Теперь он с охотой ходил на работу и работал с удовольствием: гонишь каждый день не одну и ту же деталь, как на заводе, а в течение дня — по нескольку новых вещей. Ушликов видел: здесь нужна его работа, а значит, нужен и он сам, нужен такой, какой есть, а поскольку людям достаточно и того, что ты им делаешь, — все твои новые, ранее не бывалые у тебя, чувства безраздельно остаются при тебе, так сказать, в единоличное пользование. Это же… Это же — захлебнуться можно без привычки!
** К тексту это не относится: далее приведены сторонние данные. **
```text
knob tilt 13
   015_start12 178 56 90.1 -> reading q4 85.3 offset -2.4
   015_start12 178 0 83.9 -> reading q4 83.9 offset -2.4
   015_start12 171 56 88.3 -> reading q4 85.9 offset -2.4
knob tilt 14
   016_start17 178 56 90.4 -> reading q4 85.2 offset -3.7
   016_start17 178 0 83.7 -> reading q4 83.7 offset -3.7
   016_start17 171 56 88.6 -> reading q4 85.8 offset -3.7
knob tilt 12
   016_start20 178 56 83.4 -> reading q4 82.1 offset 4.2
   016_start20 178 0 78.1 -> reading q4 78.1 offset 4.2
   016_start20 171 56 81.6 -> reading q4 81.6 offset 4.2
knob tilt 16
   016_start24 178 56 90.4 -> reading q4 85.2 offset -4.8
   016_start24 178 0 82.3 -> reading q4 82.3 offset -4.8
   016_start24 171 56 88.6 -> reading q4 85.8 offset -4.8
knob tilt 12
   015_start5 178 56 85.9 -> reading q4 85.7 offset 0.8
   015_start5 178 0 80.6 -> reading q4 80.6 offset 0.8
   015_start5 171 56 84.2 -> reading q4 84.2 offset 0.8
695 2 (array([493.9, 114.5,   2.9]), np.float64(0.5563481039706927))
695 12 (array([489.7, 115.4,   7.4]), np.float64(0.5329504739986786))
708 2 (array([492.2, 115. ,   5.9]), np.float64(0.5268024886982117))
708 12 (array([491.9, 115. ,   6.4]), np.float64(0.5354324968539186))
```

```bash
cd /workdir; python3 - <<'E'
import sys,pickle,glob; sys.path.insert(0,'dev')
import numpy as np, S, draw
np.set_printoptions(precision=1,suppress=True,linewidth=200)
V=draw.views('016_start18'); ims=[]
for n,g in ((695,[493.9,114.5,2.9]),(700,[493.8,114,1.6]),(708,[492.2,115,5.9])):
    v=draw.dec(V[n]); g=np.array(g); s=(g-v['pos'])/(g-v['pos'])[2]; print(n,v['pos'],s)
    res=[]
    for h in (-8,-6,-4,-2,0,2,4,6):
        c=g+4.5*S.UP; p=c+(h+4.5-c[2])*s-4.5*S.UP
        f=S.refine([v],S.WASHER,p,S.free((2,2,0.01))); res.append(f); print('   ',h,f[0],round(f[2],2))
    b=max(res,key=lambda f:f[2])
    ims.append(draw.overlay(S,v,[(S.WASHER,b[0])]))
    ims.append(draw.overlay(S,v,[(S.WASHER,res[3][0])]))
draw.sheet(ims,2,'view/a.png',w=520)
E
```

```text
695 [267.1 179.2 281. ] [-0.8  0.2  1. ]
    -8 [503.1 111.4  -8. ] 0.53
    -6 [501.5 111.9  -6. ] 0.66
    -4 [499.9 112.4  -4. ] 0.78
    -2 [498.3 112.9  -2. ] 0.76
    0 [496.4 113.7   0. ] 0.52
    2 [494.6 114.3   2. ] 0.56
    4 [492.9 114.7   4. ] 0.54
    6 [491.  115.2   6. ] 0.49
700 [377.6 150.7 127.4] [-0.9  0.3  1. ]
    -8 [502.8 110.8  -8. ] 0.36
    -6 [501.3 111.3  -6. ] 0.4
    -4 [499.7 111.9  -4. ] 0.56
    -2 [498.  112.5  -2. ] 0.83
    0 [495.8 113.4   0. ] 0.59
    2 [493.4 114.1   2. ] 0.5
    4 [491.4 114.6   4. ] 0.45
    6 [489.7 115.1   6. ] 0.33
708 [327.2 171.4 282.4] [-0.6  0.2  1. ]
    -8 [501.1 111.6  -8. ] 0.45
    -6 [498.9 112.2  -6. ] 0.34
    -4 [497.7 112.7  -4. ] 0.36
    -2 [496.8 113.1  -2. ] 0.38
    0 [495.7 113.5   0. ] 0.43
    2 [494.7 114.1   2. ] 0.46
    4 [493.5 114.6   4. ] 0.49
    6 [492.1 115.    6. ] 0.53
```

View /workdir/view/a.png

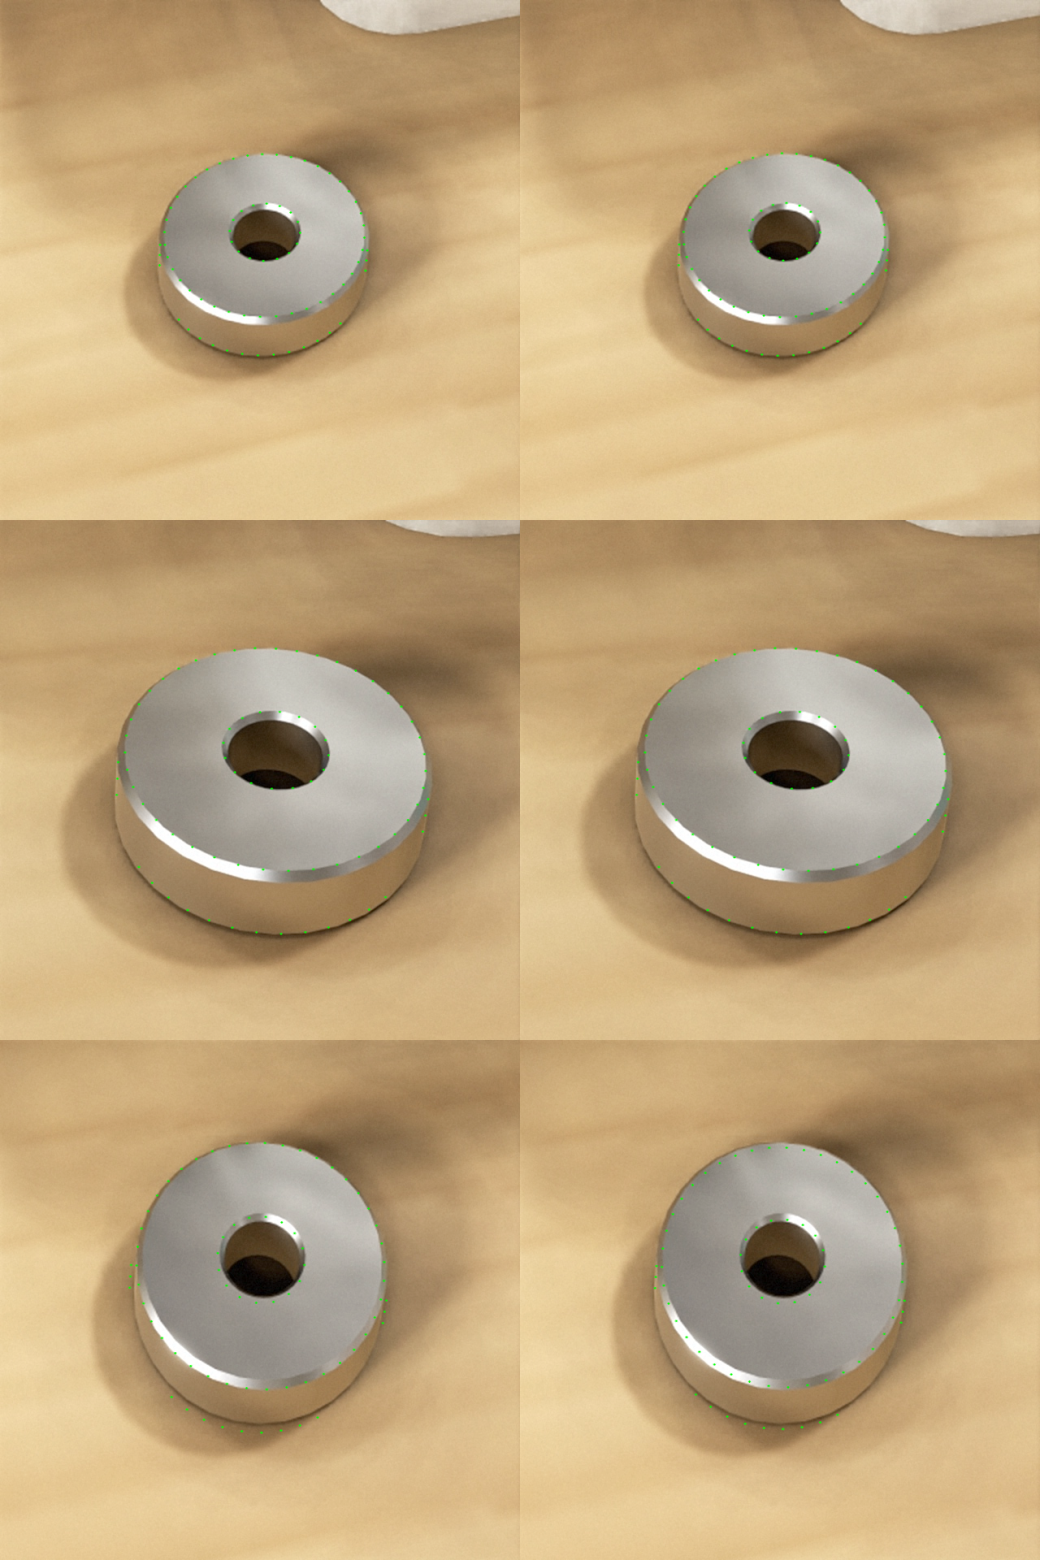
Попав тогда сразу после больницы да снова в больницу, Ушликов здорово перетрусил. Пока излечивали его от крупозного воспаления легких, он переворошил всю свою жизнь сверху донизу, вдоль и поперек и сказал себе: все, хватит, докатился и впрямь, самый раз перевернуть пластинку, хоть немножечко попробовать другой жизни!
Домой, в город, он съездил только затем, чтобы получить на руки трудовую книжку. Вещей у него набралось немного, и он почти налегке прикатил в село.
Директор совхоза, когда Ушликов вошел к нему в кабинет с заявлением в руке, вроде бы и обрадовался ему, но вроде бы и смутился как-то:
— К нам? Работать? Добро! Добро. Добро…
Зимний, он только и походил на настоящего директора: в ладном костюме, при галстуке, гладкощекий, с брюшком.
— Только, Ушликов… — директор скосил глаза на заявление: — Только, Геннадий Васильевич, договоримся сразу: никаких выкрутасов, ни-ни! А надумаешь сам драпануть, предупреди меня заранее, понял? Я не буду чинить тебе препятствий… Это немного не по закону, но оба мы знаем, на что идем, и уговор наш с глазу на глаз… Лады, Геннадий Васильевич?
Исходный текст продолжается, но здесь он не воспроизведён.